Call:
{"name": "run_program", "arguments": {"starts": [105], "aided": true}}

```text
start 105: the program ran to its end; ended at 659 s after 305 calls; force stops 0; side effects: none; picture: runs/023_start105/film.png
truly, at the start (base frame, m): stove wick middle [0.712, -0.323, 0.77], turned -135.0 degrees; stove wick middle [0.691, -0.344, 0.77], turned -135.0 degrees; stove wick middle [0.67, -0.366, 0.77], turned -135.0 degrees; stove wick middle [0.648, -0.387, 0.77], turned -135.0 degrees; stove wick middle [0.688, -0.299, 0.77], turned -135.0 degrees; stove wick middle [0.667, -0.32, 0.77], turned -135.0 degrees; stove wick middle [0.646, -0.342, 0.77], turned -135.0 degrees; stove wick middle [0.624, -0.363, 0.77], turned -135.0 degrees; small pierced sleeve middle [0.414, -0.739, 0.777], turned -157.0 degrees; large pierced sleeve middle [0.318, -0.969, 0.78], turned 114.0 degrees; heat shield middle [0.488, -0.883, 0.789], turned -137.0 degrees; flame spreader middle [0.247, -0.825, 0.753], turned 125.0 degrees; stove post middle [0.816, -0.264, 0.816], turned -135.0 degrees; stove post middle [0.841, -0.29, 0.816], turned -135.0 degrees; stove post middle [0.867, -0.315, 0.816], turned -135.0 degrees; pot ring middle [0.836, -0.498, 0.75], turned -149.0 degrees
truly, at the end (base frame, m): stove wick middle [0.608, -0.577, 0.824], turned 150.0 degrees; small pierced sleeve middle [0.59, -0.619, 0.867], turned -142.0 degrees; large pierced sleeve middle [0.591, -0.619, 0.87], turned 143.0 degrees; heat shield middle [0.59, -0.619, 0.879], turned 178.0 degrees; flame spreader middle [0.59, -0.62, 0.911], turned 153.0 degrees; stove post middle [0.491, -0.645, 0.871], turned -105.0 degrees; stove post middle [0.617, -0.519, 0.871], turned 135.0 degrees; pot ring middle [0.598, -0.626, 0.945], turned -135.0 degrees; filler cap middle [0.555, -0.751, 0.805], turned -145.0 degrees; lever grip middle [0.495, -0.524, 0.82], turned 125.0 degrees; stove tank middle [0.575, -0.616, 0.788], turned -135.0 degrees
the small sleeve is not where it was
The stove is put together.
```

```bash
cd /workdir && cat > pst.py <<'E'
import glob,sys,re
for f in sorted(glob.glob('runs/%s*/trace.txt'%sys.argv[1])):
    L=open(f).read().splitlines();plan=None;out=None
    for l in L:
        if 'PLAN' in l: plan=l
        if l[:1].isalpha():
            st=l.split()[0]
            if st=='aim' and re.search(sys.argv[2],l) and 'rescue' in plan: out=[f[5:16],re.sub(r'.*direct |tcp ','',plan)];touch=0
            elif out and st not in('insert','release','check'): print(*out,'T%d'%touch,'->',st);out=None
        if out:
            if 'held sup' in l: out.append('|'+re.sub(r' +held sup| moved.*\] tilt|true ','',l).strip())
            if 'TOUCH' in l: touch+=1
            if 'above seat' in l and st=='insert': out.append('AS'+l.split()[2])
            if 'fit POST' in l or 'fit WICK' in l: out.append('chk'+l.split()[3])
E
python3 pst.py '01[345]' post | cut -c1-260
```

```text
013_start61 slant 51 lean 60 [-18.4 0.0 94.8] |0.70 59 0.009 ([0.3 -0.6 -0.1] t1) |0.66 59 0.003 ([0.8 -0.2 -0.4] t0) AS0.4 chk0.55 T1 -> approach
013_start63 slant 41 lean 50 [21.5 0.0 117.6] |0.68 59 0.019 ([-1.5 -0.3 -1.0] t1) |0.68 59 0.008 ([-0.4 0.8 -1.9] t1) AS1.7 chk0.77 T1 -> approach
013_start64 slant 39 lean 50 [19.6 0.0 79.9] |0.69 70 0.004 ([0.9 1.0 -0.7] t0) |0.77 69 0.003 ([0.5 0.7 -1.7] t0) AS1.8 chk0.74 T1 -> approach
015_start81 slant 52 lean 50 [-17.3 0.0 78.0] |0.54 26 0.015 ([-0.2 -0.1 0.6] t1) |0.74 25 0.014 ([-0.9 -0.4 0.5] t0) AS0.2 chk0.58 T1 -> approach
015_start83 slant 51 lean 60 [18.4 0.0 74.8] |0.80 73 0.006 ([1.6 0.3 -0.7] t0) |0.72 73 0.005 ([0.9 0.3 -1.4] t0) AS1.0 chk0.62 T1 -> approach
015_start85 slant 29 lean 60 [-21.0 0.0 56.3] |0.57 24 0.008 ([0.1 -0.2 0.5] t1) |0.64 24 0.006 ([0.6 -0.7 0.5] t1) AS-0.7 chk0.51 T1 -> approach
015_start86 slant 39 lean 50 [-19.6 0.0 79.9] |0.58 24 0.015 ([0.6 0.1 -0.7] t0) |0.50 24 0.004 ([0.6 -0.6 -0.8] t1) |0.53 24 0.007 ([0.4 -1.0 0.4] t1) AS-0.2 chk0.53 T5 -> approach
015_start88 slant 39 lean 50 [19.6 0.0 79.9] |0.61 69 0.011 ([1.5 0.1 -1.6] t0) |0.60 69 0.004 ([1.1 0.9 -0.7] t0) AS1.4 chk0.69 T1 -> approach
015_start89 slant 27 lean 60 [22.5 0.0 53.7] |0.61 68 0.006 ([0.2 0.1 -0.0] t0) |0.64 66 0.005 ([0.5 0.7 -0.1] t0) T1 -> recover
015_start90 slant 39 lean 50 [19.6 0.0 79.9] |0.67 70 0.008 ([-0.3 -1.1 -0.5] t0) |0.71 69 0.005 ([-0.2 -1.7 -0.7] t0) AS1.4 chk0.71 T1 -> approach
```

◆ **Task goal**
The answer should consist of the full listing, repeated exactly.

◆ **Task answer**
Call:
{"name": "run_program", "arguments": {"starts": [105], "aided": true}}

```text
start 105: the program ran to its end; ended at 659 s after 305 calls; force stops 0; side effects: none; picture: runs/023_start105/film.png
truly, at the start (base frame, m): stove wick middle [0.712, -0.323, 0.77], turned -135.0 degrees; stove wick middle [0.691, -0.344, 0.77], turned -135.0 degrees; stove wick middle [0.67, -0.366, 0.77], turned -135.0 degrees; stove wick middle [0.648, -0.387, 0.77], turned -135.0 degrees; stove wick middle [0.688, -0.299, 0.77], turned -135.0 degrees; stove wick middle [0.667, -0.32, 0.77], turned -135.0 degrees; stove wick middle [0.646, -0.342, 0.77], turned -135.0 degrees; stove wick middle [0.624, -0.363, 0.77], turned -135.0 degrees; small pierced sleeve middle [0.414, -0.739, 0.777], turned -157.0 degrees; large pierced sleeve middle [0.318, -0.969, 0.78], turned 114.0 degrees; heat shield middle [0.488, -0.883, 0.789], turned -137.0 degrees; flame spreader middle [0.247, -0.825, 0.753], turned 125.0 degrees; stove post middle [0.816, -0.264, 0.816], turned -135.0 degrees; stove post middle [0.841, -0.29, 0.816], turned -135.0 degrees; stove post middle [0.867, -0.315, 0.816], turned -135.0 degrees; pot ring middle [0.836, -0.498, 0.75], turned -149.0 degrees
truly, at the end (base frame, m): stove wick middle [0.608, -0.577, 0.824], turned 150.0 degrees; small pierced sleeve middle [0.59, -0.619, 0.867], turned -142.0 degrees; large pierced sleeve middle [0.591, -0.619, 0.87], turned 143.0 degrees; heat shield middle [0.59, -0.619, 0.879], turned 178.0 degrees; flame spreader middle [0.59, -0.62, 0.911], turned 153.0 degrees; stove post middle [0.491, -0.645, 0.871], turned -105.0 degrees; stove post middle [0.617, -0.519, 0.871], turned 135.0 degrees; pot ring middle [0.598, -0.626, 0.945], turned -135.0 degrees; filler cap middle [0.555, -0.751, 0.805], turned -145.0 degrees; lever grip middle [0.495, -0.524, 0.82], turned 125.0 degrees; stove tank middle [0.575, -0.616, 0.788], turned -135.0 degrees
the small sleeve is not where it was
The stove is put together.
```

```bash
cd /workdir && cat > pst.py <<'E'
import glob,sys,re
for f in sorted(glob.glob('runs/%s*/trace.txt'%sys.argv[1])):
    L=open(f).read().splitlines();plan=None;out=None
    for l in L:
        if 'PLAN' in l: plan=l
        if l[:1].isalpha():
            st=l.split()[0]
            if st=='aim' and re.search(sys.argv[2],l) and 'rescue' in plan: out=[f[5:16],re.sub(r'.*direct |tcp ','',plan)];touch=0
            elif out and st not in('insert','release','check'): print(*out,'T%d'%touch,'->',st);out=None
        if out:
            if 'held sup' in l: out.append('|'+re.sub(r' +held sup| moved.*\] tilt|true ','',l).strip())
            if 'TOUCH' in l: touch+=1
            if 'above seat' in l and st=='insert': out.append('AS'+l.split()[2])
            if 'fit POST' in l or 'fit WICK' in l: out.append('chk'+l.split()[3])
E
python3 pst.py '01[345]' post | cut -c1-260
```

```text
013_start61 slant 51 lean 60 [-18.4 0.0 94.8] |0.70 59 0.009 ([0.3 -0.6 -0.1] t1) |0.66 59 0.003 ([0.8 -0.2 -0.4] t0) AS0.4 chk0.55 T1 -> approach
013_start63 slant 41 lean 50 [21.5 0.0 117.6] |0.68 59 0.019 ([-1.5 -0.3 -1.0] t1) |0.68 59 0.008 ([-0.4 0.8 -1.9] t1) AS1.7 chk0.77 T1 -> approach
013_start64 slant 39 lean 50 [19.6 0.0 79.9] |0.69 70 0.004 ([0.9 1.0 -0.7] t0) |0.77 69 0.003 ([0.5 0.7 -1.7] t0) AS1.8 chk0.74 T1 -> approach
015_start81 slant 52 lean 50 [-17.3 0.0 78.0] |0.54 26 0.015 ([-0.2 -0.1 0.6] t1) |0.74 25 0.014 ([-0.9 -0.4 0.5] t0) AS0.2 chk0.58 T1 -> approach
015_start83 slant 51 lean 60 [18.4 0.0 74.8] |0.80 73 0.006 ([1.6 0.3 -0.7] t0) |0.72 73 0.005 ([0.9 0.3 -1.4] t0) AS1.0 chk0.62 T1 -> approach
015_start85 slant 29 lean 60 [-21.0 0.0 56.3] |0.57 24 0.008 ([0.1 -0.2 0.5] t1) |0.64 24 0.006 ([0.6 -0.7 0.5] t1) AS-0.7 chk0.51 T1 -> approach
015_start86 slant 39 lean 50 [-19.6 0.0 79.9] |0.58 24 0.015 ([0.6 0.1 -0.7] t0) |0.50 24 0.004 ([0.6 -0.6 -0.8] t1) |0.53 24 0.007 ([0.4 -1.0 0.4] t1) AS-0.2 chk0.53 T5 -> approach
015_start88 slant 39 lean 50 [19.6 0.0 79.9] |0.61 69 0.011 ([1.5 0.1 -1.6] t0) |0.60 69 0.004 ([1.1 0.9 -0.7] t0) AS1.4 chk0.69 T1 -> approach
015_start89 slant 27 lean 60 [22.5 0.0 53.7] |0.61 68 0.006 ([0.2 0.1 -0.0] t0) |0.64 66 0.005 ([0.5 0.7 -0.1] t0) T1 -> recover
015_start90 slant 39 lean 50 [19.6 0.0 79.9] |0.67 70 0.008 ([-0.3 -1.1 -0.5] t0) |0.71 69 0.005 ([-0.2 -1.7 -0.7] t0) AS1.4 chk0.71 T1 -> approach
```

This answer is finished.